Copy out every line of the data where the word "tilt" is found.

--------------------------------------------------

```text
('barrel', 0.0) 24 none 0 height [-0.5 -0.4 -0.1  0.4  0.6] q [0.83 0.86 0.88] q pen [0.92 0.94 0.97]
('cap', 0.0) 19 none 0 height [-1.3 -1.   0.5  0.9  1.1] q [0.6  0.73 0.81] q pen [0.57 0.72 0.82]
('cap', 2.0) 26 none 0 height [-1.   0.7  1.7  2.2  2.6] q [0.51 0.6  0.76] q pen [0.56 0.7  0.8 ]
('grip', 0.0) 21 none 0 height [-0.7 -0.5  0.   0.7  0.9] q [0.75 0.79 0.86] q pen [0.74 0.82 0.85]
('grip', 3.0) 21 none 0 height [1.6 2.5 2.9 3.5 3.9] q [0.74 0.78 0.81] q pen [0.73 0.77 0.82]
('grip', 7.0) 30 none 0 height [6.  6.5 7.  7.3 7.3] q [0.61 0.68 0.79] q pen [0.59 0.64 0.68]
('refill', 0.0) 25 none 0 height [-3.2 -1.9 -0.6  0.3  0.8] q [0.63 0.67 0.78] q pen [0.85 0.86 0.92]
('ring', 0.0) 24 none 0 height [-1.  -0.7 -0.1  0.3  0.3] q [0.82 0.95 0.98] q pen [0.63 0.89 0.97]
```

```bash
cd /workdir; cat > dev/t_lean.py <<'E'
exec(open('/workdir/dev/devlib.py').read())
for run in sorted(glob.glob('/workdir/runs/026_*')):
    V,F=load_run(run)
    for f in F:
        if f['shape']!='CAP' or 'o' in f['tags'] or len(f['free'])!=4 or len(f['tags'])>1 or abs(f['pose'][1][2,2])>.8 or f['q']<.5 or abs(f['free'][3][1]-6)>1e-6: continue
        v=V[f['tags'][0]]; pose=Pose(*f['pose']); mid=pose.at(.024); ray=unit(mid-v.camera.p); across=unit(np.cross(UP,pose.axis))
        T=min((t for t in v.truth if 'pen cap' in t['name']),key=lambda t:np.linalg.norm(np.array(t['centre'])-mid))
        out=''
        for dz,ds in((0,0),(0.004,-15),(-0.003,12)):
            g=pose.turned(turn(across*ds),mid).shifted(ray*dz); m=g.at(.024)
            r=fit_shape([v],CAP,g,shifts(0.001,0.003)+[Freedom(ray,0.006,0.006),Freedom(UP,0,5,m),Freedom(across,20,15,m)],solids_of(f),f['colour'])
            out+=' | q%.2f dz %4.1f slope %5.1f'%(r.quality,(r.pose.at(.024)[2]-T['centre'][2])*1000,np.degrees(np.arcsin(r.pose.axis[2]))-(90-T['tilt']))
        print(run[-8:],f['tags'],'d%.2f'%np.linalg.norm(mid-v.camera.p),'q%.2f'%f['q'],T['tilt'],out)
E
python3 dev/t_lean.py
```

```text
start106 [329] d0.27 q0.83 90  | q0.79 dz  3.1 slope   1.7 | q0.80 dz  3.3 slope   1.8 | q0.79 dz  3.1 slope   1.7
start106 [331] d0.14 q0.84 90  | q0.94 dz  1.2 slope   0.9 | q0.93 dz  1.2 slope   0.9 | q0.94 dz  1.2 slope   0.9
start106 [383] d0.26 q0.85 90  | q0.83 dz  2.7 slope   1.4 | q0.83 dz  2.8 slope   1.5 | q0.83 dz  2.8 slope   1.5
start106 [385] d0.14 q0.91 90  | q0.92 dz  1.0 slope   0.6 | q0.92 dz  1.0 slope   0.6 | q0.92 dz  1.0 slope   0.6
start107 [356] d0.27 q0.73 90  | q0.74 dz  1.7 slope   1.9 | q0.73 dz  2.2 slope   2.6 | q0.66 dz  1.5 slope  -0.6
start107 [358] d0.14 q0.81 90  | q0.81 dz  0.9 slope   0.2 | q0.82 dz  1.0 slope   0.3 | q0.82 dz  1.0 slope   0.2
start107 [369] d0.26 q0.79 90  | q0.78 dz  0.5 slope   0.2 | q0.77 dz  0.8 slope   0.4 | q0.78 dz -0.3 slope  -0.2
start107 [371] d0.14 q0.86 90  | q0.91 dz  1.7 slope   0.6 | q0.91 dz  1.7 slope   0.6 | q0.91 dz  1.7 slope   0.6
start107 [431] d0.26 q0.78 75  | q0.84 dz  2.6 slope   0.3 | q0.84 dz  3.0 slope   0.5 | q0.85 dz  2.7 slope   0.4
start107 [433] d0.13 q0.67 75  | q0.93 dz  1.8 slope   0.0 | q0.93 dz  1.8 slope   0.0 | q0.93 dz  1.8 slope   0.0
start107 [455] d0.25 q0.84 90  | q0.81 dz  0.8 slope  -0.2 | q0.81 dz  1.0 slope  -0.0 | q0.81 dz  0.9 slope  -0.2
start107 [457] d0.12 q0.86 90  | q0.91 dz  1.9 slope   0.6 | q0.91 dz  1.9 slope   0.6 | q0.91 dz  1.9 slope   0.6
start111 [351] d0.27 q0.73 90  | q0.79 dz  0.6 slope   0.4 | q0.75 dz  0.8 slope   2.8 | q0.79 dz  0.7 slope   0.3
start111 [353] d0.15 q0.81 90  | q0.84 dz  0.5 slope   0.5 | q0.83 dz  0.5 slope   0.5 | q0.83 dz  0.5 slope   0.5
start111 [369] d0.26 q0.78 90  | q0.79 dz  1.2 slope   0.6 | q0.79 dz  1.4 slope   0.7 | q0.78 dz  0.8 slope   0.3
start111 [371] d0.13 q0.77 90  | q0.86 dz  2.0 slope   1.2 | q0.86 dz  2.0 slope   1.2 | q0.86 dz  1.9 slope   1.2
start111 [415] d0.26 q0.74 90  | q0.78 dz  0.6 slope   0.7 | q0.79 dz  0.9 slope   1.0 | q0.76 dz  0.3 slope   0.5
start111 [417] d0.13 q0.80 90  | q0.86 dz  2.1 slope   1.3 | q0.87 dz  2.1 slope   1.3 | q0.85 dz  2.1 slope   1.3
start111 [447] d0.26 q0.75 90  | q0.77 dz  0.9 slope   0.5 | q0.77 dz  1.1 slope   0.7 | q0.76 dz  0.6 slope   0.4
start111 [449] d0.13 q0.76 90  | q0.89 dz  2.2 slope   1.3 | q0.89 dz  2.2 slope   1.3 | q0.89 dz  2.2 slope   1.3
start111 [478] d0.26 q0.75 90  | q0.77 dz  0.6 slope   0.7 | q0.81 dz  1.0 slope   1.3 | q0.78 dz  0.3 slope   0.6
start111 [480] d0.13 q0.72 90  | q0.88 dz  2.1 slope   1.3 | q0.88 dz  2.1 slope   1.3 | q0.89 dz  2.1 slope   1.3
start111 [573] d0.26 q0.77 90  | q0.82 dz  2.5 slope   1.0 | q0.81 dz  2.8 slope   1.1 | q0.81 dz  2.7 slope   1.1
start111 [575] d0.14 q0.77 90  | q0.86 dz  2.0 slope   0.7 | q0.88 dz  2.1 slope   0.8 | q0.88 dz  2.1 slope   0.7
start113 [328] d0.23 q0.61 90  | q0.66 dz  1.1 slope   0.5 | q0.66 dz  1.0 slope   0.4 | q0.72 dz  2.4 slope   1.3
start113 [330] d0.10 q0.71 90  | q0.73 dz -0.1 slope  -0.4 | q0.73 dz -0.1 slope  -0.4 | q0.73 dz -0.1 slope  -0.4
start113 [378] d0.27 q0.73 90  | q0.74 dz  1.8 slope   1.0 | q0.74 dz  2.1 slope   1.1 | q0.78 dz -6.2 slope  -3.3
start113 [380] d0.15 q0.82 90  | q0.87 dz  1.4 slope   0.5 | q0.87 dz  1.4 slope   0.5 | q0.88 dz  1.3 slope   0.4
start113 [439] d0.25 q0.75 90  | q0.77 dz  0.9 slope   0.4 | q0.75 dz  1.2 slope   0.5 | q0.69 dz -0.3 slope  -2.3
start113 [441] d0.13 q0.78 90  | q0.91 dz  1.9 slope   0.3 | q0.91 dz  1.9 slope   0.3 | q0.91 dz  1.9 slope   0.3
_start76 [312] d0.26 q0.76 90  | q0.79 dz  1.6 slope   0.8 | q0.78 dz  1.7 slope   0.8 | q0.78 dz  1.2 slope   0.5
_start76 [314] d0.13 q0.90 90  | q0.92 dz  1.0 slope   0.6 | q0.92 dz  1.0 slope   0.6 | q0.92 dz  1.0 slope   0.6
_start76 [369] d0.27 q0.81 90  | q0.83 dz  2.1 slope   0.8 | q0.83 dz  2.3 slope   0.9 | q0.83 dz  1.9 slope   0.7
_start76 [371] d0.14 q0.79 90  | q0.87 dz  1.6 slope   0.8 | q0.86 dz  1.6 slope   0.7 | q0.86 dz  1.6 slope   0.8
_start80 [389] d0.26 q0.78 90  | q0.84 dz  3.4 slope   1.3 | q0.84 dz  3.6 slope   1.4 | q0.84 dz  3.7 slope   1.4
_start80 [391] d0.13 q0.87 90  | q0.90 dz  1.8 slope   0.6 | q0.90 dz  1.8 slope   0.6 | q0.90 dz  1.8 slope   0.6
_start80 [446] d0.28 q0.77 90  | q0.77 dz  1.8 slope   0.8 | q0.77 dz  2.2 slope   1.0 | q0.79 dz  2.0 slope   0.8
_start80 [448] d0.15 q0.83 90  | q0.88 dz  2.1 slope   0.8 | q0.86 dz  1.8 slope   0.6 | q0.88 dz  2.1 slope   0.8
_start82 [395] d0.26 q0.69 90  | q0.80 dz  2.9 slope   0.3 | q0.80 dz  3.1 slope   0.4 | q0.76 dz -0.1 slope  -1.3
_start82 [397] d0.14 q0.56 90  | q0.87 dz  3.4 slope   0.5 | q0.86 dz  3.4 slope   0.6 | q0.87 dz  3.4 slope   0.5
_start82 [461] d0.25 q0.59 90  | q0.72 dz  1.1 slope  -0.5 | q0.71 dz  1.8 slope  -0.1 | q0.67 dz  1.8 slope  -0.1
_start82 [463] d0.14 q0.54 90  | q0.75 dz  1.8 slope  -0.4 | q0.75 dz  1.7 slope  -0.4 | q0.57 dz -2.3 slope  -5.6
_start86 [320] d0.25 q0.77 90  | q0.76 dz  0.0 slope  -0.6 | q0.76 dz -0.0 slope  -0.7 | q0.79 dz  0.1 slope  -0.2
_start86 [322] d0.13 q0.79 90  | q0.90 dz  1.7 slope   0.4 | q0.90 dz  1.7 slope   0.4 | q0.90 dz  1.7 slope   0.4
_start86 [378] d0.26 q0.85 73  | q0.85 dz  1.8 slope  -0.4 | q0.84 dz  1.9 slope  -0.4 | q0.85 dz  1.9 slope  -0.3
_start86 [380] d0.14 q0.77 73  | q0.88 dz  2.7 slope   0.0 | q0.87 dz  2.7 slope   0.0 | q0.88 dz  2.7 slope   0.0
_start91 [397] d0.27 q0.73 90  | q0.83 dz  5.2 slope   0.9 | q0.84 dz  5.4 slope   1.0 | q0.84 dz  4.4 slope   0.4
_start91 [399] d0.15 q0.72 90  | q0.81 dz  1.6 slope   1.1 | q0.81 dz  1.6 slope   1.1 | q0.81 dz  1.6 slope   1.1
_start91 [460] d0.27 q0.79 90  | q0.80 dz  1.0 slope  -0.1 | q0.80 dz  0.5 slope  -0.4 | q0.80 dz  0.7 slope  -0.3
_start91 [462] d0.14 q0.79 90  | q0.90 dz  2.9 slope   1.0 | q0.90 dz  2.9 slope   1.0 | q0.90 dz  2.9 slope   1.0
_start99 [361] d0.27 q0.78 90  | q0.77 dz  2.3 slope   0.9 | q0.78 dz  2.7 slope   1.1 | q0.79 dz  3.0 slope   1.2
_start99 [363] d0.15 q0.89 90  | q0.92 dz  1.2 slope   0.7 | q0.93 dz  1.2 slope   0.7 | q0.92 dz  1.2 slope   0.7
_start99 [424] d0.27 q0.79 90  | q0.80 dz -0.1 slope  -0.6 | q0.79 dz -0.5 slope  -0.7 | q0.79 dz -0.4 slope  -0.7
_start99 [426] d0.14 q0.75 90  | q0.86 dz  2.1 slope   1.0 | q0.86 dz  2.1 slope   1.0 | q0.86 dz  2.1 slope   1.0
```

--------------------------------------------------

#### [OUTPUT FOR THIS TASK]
            out+=' | q%.2f dz %4.1f slope %5.1f'%(r.quality,(r.pose.at(.024)[2]-T['centre'][2])*1000,np.degrees(np.arcsin(r.pose.axis[2]))-(90-T['tilt']))
        print(run[-8:],f['tags'],'d%.2f'%np.linalg.norm(mid-v.camera.p),'q%.2f'%f['q'],T['tilt'],out)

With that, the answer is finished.